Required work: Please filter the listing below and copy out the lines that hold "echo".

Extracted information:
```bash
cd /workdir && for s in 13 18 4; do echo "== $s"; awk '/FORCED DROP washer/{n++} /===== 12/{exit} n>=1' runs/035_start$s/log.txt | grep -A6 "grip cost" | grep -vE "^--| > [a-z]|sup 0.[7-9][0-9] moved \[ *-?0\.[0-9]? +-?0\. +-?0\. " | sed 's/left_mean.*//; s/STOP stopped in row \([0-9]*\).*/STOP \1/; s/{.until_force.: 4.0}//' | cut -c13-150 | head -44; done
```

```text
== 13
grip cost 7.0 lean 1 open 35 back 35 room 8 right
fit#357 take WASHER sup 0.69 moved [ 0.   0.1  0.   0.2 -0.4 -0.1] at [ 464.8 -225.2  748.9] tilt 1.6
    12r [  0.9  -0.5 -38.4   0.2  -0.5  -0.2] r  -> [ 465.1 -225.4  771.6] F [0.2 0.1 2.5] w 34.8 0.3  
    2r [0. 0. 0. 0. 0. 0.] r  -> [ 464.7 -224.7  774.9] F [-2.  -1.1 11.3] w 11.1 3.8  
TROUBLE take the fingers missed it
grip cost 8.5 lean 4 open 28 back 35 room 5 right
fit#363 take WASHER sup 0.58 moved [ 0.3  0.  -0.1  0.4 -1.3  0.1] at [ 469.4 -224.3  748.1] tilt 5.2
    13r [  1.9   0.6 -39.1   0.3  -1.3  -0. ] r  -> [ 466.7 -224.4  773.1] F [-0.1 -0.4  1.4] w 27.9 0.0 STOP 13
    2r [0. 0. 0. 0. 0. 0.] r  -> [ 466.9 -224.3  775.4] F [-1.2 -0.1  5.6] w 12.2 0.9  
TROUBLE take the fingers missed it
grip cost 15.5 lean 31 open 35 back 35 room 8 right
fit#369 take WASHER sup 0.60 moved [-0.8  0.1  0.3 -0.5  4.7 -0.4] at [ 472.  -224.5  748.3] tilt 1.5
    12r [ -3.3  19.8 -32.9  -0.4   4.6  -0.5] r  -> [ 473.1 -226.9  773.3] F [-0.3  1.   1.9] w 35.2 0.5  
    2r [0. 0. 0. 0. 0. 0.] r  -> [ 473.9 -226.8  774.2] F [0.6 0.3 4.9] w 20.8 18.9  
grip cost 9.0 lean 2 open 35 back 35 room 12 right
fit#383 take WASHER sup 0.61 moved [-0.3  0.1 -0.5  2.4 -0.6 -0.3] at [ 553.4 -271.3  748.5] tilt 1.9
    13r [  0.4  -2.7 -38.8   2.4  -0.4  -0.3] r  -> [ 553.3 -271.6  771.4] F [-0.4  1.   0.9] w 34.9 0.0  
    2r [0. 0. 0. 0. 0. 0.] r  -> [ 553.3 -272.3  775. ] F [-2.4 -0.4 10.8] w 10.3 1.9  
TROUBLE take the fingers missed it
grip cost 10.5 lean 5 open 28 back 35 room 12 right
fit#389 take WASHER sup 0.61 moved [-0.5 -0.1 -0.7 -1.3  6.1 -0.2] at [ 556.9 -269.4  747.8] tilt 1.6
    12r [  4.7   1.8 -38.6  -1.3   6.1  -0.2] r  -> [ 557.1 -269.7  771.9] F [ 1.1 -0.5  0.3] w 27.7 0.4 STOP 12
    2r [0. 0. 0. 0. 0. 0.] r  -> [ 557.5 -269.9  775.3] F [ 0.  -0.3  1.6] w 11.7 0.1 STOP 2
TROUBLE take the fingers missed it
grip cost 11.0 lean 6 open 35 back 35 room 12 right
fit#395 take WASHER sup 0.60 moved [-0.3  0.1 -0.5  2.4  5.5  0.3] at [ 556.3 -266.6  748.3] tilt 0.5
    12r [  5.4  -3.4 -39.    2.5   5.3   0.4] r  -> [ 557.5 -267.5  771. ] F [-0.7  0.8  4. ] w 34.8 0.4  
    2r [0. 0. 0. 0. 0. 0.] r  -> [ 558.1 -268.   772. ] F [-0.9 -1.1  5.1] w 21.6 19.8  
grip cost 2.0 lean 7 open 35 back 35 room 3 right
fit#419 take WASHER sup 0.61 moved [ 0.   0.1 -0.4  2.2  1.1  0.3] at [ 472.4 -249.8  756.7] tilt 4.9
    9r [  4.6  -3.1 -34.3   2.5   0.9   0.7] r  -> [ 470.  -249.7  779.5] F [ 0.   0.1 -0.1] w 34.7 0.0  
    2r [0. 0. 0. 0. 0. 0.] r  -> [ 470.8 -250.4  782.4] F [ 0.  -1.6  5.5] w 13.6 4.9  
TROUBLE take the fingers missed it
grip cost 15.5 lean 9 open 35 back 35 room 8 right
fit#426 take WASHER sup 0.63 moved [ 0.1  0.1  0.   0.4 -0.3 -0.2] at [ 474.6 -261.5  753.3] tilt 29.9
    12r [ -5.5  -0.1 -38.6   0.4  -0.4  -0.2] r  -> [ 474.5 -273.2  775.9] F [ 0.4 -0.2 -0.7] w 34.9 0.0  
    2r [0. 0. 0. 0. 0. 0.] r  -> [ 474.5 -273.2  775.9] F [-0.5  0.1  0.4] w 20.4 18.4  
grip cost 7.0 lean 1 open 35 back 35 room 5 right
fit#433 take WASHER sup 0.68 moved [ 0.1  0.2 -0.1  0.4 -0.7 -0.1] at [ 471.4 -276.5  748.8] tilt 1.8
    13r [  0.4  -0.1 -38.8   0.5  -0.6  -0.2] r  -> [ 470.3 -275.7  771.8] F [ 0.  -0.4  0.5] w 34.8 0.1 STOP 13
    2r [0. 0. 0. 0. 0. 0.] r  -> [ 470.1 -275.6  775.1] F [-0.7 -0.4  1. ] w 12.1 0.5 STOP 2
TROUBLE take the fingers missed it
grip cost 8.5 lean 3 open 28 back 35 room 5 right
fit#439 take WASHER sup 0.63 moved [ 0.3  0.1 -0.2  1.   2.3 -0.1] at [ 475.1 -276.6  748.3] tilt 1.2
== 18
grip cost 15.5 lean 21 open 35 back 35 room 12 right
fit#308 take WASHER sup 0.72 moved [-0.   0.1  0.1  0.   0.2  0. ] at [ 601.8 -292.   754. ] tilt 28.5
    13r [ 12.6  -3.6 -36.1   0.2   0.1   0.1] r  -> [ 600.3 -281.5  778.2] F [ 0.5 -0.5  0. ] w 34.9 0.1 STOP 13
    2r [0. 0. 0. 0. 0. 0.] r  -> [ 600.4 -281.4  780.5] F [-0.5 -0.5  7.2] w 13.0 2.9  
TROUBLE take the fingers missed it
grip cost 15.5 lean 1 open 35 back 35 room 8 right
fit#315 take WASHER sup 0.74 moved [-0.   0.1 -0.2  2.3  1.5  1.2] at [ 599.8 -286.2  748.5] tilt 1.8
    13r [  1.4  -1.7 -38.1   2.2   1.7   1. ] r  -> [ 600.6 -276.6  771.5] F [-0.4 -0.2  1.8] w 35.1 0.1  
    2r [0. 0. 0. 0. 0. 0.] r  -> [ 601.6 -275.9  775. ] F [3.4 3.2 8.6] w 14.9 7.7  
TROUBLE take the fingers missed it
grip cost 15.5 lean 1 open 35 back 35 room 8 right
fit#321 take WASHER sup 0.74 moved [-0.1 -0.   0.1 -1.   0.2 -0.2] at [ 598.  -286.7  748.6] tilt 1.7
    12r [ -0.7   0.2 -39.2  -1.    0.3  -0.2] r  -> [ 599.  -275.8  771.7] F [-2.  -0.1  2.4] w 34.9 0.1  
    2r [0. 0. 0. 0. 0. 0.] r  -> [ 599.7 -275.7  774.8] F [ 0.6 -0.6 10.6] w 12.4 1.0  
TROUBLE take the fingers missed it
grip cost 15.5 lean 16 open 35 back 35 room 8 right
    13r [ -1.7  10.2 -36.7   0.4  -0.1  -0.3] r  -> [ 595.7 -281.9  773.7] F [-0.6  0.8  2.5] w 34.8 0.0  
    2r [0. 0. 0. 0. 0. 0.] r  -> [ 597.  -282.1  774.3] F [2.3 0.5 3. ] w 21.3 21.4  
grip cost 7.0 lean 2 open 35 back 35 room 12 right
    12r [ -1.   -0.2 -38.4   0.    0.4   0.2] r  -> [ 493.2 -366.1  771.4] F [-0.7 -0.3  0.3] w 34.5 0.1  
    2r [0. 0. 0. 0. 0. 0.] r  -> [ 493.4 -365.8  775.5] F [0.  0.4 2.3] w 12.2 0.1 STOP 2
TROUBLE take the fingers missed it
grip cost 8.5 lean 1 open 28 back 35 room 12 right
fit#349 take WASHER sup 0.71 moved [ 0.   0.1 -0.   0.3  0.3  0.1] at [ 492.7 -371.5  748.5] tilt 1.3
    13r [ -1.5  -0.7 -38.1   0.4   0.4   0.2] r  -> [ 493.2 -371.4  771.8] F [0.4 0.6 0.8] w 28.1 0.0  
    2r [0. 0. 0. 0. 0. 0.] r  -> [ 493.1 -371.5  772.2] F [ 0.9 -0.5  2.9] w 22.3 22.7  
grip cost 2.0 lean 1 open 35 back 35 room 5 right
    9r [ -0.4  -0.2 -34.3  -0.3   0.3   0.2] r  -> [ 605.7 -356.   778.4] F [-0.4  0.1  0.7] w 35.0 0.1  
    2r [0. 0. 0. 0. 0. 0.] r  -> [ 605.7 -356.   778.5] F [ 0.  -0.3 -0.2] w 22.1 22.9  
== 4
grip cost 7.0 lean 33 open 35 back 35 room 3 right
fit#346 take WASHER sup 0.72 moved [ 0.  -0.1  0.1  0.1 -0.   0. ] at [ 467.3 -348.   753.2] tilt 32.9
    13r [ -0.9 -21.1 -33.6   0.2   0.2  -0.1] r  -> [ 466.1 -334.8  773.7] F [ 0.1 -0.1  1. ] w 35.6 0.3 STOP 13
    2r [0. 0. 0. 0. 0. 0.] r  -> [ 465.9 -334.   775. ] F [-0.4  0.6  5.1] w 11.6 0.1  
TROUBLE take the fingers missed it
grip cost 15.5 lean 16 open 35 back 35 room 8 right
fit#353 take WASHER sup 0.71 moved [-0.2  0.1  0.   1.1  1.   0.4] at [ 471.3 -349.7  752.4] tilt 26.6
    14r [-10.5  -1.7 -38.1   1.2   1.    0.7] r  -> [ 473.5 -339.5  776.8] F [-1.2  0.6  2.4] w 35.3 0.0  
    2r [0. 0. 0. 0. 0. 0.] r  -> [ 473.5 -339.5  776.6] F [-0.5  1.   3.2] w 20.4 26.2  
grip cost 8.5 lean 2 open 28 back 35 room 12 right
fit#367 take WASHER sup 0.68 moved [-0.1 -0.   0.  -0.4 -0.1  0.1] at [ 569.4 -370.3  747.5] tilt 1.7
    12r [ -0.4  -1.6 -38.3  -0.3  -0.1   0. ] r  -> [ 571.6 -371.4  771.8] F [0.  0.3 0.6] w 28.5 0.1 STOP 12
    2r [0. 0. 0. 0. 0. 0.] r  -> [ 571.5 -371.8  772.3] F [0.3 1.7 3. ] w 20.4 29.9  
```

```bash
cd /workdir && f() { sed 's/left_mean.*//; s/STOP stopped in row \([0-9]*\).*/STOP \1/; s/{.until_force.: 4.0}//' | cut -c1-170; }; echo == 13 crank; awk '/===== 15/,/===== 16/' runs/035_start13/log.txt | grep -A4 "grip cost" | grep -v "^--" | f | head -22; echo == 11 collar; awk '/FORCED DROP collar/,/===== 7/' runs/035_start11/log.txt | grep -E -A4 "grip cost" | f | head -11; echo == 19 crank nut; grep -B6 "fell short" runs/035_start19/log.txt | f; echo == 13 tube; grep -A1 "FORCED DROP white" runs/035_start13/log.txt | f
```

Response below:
cd /workdir && for s in 13 18 4; do echo "== $s"; awk '/FORCED DROP washer/{n++} /===== 12/{exit} n>=1' runs/035_start$s/log.txt | grep -A6 "grip cost" | grep -vE "^--| > [a-z]|sup 0.[7-9][0-9] moved \[ *-?0\.[0-9]? +-?0\. +-?0\. " | sed 's/left_mean.*//; s/STOP stopped in row \([0-9]*\).*/STOP \1/; s/{.until_force.: 4.0}//' | cut -c13-150 | head -44; done
cd /workdir && f() { sed 's/left_mean.*//; s/STOP stopped in row \([0-9]*\).*/STOP \1/; s/{.until_force.: 4.0}//' | cut -c1-170; }; echo == 13 crank; awk '/===== 15/,/===== 16/' runs/035_start13/log.txt | grep -A4 "grip cost" | grep -v "^--" | f | head -22; echo == 11 collar; awk '/FORCED DROP collar/,/===== 7/' runs/035_start11/log.txt | grep -E -A4 "grip cost" | f | head -11; echo == 19 crank nut; grep -B6 "fell short" runs/035_start19/log.txt | f; echo == 13 tube; grep -A1 "FORCED DROP white" runs/035_start13/log.txt | f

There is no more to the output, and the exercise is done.